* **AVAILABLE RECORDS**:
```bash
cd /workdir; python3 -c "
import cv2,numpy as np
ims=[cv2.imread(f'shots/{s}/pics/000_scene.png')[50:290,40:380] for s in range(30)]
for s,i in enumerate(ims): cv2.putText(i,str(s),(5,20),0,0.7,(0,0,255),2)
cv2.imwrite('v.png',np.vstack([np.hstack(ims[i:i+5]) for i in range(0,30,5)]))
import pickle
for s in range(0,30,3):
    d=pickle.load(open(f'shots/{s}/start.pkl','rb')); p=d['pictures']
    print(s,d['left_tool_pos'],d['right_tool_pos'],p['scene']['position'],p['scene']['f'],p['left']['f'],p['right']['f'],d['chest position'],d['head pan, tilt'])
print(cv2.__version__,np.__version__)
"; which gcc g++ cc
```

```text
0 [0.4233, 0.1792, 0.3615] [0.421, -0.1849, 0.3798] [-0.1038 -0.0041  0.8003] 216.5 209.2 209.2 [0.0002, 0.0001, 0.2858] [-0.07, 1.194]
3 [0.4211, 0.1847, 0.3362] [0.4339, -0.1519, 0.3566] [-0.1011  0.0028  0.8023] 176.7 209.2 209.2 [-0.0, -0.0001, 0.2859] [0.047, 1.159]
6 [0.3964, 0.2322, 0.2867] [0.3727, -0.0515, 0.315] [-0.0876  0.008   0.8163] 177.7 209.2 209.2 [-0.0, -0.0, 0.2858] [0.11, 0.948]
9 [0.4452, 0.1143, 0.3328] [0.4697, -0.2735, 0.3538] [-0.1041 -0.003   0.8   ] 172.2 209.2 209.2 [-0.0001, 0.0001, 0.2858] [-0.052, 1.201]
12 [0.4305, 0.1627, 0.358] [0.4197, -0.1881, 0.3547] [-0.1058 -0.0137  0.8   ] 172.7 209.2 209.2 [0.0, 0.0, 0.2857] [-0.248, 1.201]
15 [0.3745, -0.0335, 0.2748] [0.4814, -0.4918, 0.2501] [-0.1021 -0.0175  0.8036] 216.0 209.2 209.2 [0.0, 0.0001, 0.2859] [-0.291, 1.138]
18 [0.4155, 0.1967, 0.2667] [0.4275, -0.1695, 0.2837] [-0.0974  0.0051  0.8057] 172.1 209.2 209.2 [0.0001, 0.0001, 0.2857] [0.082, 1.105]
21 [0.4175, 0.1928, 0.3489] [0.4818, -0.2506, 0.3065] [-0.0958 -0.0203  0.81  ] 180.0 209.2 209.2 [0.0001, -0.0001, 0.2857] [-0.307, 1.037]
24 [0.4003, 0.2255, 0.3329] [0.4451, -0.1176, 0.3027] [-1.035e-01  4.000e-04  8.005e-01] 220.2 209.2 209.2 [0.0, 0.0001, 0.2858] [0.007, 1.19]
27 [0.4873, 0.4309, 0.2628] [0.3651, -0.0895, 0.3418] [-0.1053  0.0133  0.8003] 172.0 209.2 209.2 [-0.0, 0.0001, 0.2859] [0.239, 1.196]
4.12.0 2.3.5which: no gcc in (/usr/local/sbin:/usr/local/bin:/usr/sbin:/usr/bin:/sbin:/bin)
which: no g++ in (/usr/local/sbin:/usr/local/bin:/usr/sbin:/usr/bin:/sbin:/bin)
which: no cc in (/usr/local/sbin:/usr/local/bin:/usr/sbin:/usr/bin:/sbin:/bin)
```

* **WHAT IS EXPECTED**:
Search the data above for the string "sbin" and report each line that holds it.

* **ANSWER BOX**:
4.12.0 2.3.5which: no gcc in (/usr/local/sbin:/usr/local/bin:/usr/sbin:/usr/bin:/sbin:/bin)
which: no g++ in (/usr/local/sbin:/usr/local/bin:/usr/sbin:/usr/bin:/sbin:/bin)
which: no cc in (/usr/local/sbin:/usr/local/bin:/usr/sbin:/usr/bin:/sbin:/bin)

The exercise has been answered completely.